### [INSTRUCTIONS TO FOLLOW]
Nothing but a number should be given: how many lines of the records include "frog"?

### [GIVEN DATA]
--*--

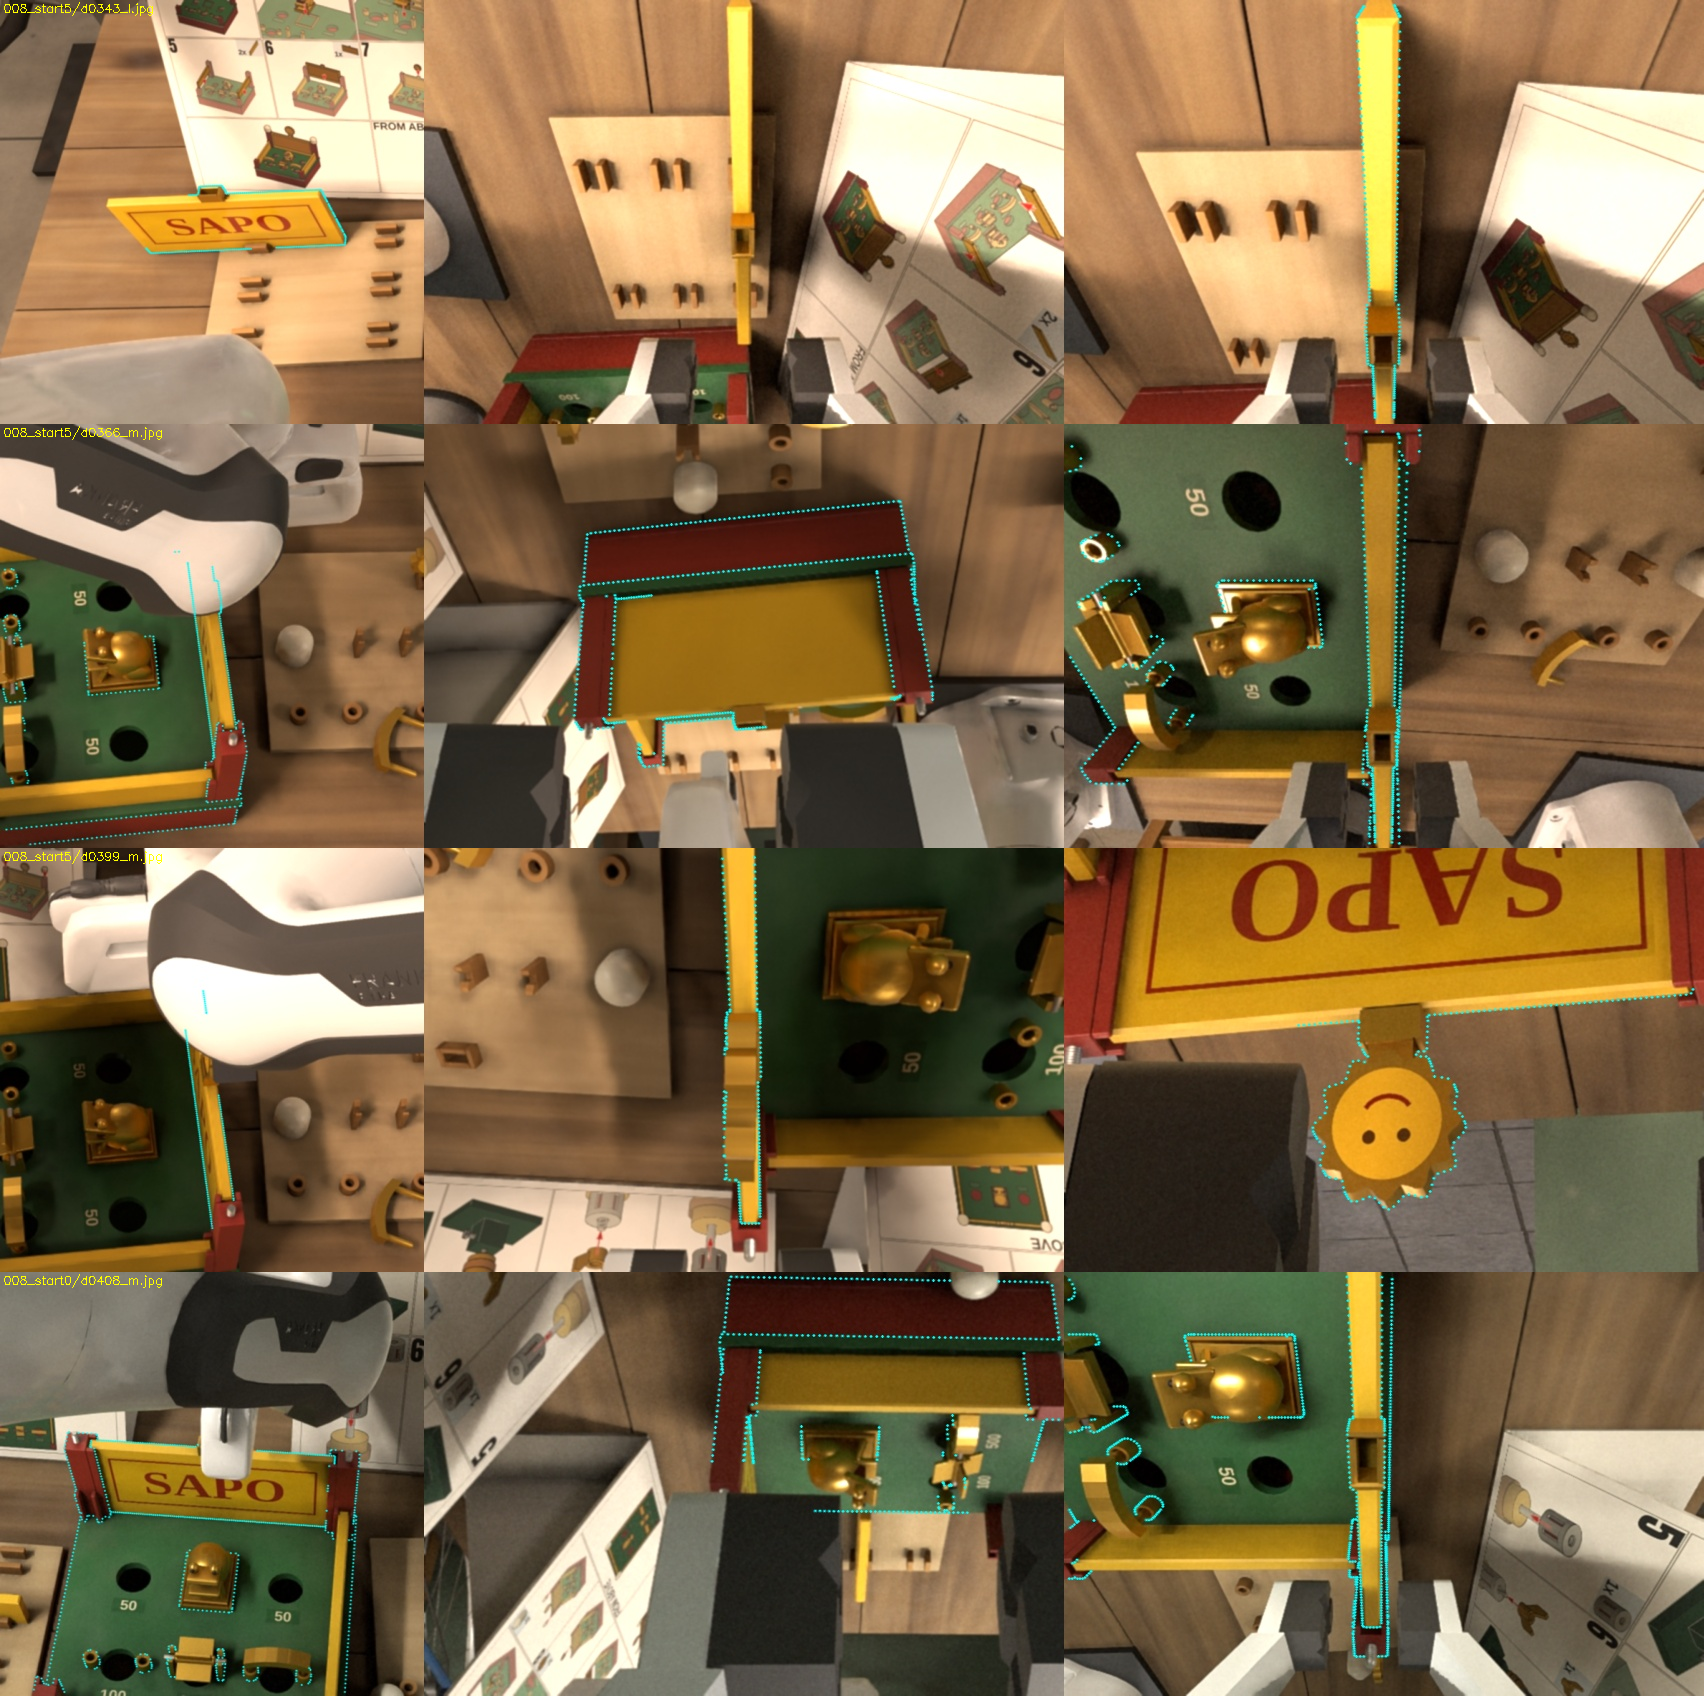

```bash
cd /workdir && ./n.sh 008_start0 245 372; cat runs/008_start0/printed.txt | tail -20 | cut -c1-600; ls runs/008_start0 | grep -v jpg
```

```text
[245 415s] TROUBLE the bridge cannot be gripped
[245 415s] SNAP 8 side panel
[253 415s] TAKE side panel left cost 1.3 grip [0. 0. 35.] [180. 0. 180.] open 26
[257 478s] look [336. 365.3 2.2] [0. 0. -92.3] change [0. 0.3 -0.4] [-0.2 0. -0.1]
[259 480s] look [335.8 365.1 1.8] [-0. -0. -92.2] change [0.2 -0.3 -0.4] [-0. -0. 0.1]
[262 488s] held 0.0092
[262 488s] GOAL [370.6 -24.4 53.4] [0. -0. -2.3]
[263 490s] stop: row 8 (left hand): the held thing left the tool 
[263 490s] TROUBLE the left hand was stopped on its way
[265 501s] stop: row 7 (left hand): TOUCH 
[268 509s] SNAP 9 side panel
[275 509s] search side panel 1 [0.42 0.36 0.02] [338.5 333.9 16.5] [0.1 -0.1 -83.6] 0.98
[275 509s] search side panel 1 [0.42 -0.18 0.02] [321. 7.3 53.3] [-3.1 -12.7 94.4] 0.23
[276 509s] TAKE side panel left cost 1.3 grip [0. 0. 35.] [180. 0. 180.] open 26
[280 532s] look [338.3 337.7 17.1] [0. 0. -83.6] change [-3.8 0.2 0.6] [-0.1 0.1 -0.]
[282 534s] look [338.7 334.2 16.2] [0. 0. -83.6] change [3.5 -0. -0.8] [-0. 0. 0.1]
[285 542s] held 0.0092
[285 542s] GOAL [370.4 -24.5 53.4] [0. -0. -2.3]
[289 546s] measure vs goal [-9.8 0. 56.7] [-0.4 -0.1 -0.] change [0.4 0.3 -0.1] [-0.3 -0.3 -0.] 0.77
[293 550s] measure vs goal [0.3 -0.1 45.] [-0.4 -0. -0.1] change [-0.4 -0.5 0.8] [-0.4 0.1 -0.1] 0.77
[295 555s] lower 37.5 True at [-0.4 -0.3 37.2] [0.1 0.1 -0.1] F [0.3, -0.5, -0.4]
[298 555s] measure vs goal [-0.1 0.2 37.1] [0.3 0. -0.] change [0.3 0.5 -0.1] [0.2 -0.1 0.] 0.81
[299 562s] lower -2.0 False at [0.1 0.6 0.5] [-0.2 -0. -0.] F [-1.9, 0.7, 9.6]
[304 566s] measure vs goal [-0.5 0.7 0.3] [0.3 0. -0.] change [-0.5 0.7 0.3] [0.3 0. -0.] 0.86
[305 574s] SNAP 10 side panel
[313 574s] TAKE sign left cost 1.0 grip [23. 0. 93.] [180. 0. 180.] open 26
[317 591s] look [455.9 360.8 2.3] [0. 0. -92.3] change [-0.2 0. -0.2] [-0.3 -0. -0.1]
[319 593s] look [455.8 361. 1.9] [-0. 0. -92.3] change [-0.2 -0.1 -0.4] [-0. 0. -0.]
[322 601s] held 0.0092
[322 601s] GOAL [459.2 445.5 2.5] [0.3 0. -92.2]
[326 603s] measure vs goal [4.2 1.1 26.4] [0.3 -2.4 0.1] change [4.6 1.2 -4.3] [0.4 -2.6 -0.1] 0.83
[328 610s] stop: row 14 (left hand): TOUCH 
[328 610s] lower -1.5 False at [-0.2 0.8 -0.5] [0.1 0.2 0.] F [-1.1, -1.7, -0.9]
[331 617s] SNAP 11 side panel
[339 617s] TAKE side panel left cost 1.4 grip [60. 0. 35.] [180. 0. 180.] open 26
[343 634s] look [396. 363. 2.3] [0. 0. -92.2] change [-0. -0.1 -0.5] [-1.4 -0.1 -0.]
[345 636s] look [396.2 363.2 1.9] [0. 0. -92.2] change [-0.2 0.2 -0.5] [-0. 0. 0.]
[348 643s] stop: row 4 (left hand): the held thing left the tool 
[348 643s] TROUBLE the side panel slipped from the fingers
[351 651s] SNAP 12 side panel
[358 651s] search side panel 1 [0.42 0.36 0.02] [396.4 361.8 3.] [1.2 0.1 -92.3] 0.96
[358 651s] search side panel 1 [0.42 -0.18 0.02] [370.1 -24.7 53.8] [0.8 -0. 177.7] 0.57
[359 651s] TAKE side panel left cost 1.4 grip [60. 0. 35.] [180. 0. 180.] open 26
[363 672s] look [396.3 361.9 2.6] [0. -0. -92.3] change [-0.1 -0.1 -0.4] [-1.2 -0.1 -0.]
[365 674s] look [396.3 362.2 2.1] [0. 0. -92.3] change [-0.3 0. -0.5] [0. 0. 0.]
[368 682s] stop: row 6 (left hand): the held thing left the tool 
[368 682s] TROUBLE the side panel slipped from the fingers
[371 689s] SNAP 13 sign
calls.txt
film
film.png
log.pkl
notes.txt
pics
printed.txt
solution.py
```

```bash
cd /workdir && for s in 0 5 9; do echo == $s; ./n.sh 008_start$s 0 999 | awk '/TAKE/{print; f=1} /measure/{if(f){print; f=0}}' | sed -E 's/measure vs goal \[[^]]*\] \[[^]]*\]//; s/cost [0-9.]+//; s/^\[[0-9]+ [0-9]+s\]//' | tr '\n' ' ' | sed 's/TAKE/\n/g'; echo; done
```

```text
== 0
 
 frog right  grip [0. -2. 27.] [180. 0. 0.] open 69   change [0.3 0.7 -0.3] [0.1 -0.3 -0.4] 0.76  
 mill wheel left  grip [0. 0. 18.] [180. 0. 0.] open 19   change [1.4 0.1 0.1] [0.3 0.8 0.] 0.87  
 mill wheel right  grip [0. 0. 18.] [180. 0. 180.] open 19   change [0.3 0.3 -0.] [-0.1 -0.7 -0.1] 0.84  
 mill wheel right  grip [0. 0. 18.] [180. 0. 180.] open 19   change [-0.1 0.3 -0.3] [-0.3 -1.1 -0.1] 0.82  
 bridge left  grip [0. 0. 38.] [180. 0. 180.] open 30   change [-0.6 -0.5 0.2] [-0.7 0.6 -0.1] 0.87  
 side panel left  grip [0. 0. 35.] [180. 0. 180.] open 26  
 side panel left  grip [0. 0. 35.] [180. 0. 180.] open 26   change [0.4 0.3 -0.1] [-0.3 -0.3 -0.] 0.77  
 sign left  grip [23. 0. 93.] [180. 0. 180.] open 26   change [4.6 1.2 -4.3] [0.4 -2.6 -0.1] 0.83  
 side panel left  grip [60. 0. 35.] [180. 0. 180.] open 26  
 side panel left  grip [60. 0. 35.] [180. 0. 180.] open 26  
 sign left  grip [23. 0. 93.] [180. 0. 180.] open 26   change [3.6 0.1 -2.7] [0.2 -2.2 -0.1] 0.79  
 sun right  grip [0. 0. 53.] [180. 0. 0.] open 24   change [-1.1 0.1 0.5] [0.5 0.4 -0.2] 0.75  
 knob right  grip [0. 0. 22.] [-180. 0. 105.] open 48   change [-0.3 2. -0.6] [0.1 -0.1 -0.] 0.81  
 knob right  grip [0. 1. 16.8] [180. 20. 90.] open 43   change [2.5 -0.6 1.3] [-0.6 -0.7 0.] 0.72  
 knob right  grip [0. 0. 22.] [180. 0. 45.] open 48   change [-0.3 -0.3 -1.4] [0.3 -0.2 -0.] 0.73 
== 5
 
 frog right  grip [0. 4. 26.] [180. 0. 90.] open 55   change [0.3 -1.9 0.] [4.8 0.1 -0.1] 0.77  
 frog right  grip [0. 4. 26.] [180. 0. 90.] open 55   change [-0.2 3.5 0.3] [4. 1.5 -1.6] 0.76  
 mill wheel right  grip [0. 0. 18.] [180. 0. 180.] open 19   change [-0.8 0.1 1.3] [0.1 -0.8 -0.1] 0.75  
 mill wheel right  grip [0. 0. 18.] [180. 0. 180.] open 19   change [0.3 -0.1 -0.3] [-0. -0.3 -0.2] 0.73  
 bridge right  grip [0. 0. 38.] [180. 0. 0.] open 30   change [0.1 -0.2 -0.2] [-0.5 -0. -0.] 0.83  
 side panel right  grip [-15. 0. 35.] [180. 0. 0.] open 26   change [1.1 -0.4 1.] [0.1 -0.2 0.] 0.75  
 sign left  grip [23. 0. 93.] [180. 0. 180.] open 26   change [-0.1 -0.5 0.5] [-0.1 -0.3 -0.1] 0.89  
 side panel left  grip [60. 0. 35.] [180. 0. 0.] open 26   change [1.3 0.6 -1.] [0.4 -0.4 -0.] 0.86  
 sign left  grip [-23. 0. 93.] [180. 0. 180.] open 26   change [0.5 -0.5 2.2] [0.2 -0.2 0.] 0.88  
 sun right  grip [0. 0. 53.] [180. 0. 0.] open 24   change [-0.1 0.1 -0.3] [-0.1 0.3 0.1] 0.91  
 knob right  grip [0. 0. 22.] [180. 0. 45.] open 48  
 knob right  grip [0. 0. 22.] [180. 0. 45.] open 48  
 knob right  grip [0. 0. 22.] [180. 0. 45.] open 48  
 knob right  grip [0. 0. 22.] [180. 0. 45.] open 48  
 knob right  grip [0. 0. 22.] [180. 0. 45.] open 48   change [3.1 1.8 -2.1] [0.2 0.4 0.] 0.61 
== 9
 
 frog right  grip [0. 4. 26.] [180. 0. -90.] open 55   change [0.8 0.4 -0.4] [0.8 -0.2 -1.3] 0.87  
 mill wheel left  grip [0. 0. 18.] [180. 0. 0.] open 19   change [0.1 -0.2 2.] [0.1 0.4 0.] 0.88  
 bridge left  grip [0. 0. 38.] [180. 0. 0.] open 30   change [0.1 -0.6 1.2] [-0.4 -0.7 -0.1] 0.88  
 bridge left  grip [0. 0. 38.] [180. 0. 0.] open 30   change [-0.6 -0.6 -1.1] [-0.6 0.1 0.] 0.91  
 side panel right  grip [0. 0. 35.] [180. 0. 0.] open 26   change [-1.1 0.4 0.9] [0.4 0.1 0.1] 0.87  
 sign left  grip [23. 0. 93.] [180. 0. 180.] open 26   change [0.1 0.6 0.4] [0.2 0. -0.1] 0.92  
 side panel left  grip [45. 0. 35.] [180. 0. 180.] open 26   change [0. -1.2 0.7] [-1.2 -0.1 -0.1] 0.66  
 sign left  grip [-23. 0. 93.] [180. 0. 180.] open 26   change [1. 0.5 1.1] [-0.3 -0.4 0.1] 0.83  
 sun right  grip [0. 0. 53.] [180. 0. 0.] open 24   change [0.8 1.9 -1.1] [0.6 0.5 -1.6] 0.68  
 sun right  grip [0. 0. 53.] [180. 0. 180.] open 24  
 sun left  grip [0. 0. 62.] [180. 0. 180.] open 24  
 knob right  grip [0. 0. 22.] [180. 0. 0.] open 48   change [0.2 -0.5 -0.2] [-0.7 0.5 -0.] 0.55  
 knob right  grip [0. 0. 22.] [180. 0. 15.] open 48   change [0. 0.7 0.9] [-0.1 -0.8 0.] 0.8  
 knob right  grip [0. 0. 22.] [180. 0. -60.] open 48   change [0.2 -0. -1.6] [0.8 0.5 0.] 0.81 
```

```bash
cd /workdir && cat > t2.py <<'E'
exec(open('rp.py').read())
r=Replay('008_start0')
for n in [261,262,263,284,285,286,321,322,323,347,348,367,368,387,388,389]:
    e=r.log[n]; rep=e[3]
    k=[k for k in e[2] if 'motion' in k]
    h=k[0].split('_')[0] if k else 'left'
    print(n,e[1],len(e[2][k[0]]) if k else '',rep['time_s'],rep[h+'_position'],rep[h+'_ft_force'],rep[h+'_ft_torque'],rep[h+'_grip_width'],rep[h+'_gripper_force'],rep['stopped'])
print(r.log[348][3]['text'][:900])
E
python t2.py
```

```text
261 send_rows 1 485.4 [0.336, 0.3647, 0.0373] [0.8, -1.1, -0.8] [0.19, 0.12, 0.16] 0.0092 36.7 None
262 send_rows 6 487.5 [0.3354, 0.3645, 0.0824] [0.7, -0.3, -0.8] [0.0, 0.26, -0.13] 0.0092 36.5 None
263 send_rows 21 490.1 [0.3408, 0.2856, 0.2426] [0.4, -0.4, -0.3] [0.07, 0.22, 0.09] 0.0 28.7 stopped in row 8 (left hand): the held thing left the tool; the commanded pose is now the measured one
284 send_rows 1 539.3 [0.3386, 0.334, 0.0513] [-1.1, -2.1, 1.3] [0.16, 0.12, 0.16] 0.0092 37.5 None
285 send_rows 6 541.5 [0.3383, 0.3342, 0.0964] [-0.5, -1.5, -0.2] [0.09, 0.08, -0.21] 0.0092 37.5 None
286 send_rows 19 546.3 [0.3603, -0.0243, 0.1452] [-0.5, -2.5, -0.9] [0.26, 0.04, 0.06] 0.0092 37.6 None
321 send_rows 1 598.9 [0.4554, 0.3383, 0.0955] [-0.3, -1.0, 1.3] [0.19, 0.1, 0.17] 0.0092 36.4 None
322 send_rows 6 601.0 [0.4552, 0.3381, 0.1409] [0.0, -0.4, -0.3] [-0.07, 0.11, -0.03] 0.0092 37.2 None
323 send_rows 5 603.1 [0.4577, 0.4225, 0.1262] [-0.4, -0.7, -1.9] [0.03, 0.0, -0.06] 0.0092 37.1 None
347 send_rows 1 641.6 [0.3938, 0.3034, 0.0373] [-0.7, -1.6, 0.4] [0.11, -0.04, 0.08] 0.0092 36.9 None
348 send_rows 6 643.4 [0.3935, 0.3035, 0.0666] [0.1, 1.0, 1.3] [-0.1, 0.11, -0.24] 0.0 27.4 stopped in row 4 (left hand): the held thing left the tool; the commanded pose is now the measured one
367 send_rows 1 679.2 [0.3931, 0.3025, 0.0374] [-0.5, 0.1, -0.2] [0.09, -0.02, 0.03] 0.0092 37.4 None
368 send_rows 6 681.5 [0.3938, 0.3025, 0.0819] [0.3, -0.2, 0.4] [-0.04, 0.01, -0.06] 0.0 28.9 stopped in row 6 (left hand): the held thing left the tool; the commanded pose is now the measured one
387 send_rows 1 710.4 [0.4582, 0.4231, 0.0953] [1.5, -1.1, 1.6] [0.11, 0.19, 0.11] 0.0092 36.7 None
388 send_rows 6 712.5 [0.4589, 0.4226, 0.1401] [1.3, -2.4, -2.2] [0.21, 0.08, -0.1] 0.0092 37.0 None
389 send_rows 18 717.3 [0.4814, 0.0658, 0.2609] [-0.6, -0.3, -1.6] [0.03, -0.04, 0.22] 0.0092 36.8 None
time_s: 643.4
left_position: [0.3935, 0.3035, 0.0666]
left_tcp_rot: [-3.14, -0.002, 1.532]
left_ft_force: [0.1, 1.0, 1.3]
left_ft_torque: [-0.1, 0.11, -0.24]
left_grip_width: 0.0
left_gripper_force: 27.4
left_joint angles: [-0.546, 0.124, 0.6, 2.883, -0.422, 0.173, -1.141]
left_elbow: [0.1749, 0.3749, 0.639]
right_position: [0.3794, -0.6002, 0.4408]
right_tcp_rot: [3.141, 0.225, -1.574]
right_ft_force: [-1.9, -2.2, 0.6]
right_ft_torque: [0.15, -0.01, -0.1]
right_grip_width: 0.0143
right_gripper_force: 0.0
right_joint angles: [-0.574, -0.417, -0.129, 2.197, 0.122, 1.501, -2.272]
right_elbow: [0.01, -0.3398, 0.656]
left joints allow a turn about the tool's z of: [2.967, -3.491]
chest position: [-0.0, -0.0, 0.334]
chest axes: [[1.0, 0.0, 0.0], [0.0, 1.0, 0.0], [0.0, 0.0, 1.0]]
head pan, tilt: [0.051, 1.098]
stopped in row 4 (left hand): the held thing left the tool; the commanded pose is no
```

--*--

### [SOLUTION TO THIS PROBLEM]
4